◎水源の森100選(林野庁指定)
◎日本重要湿地500(環境省指定)
◎水源涵養保安林(滋賀県指定)
◎ミツガシワ等生育地保護区(県条例)


どこにある?


  • 滋賀県北部の長浜市西浅井町山門(やまかど)にあります。
  • かつては山門、中、庄の3集落の共有林で、炭や薪を作るために利用されてきた里山です。
  • 里山の森に囲まれて、県内最大級の湿原があり、特徴ある生態系が広がっています。

どんなところ?

復元した炭焼き小屋

 1960年代まで生産されていた炭は京阪神に出荷され、この地域の生活を支えてきました。
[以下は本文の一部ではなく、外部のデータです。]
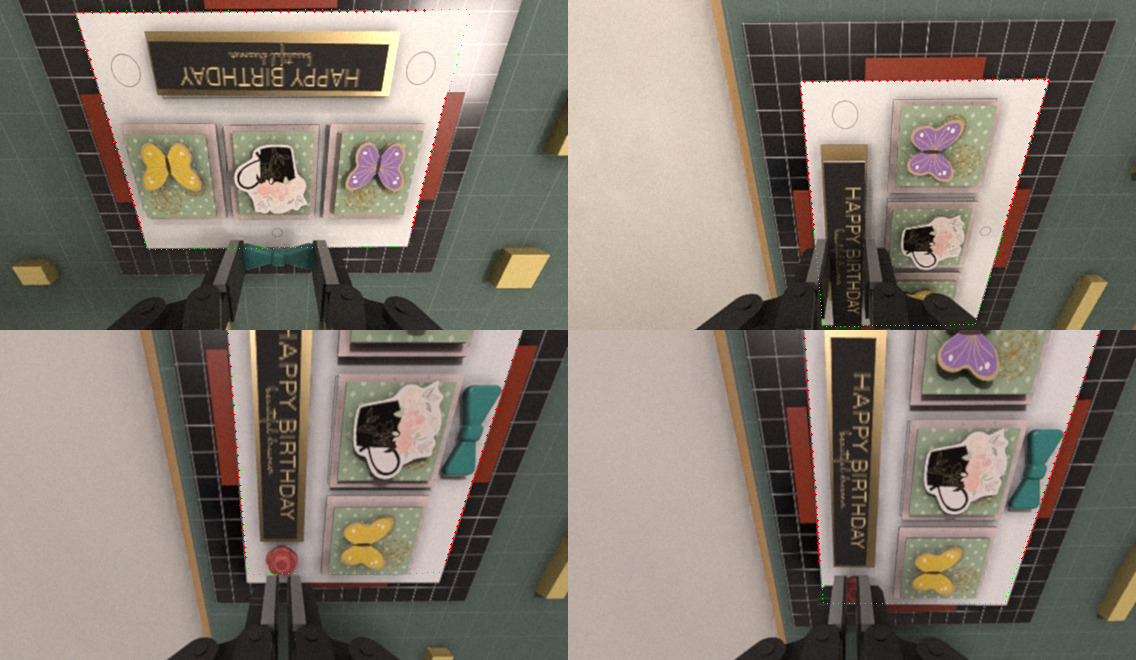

その当時は森もよく手入れされていましたが、その後森は放置され、里山としての環境は失われていました。

 

 現在は、「山門水源の森を次の世代に引き継ぐ会」を中心に保全や復元が進められていますが、シカやイノシシなどによる獣害が深刻で、対策に追われています。

地理・気候の特徴

ブナとアカガシが一緒に写るショット
  • 日本海に近く、冬は北陸型の気候で、2mを越す積雪がある年もあります。
  • 太平洋、瀬戸内海にも近く、盆地型の地形で、夏は暑く多湿です。

 このような気候を反映して、寒地性と暖地性の植物が多様な植生を作っています。代表的な例として、寒い気候を好むブナと暖かい気候を好むアカガシとが枝を交わして同居している姿が見られます。(左写真:上はブナ、下半分はアカガシ)このような多様な植生は、さまざまな昆虫や動物たちの命をも支えています。また、森に囲まれるようにして大きな湿原があり、多くの湿生の植物や水生昆虫、両生類などが生息し、生態系を一層豊かにしています。

山門湿原の特徴

ミツガシワ
  • 湿原は地震による断層活動で形ができ、起源は約4万年前にさかのぼります。
  • ミズゴケが堆積した泥炭層からなり、強い酸性と貧栄養の湿原で、氷河期から生きるミツガシワ(左写真)をはじめとして、クサレダマ、トキソウ、サギソウなど貴重な植物の宝庫です。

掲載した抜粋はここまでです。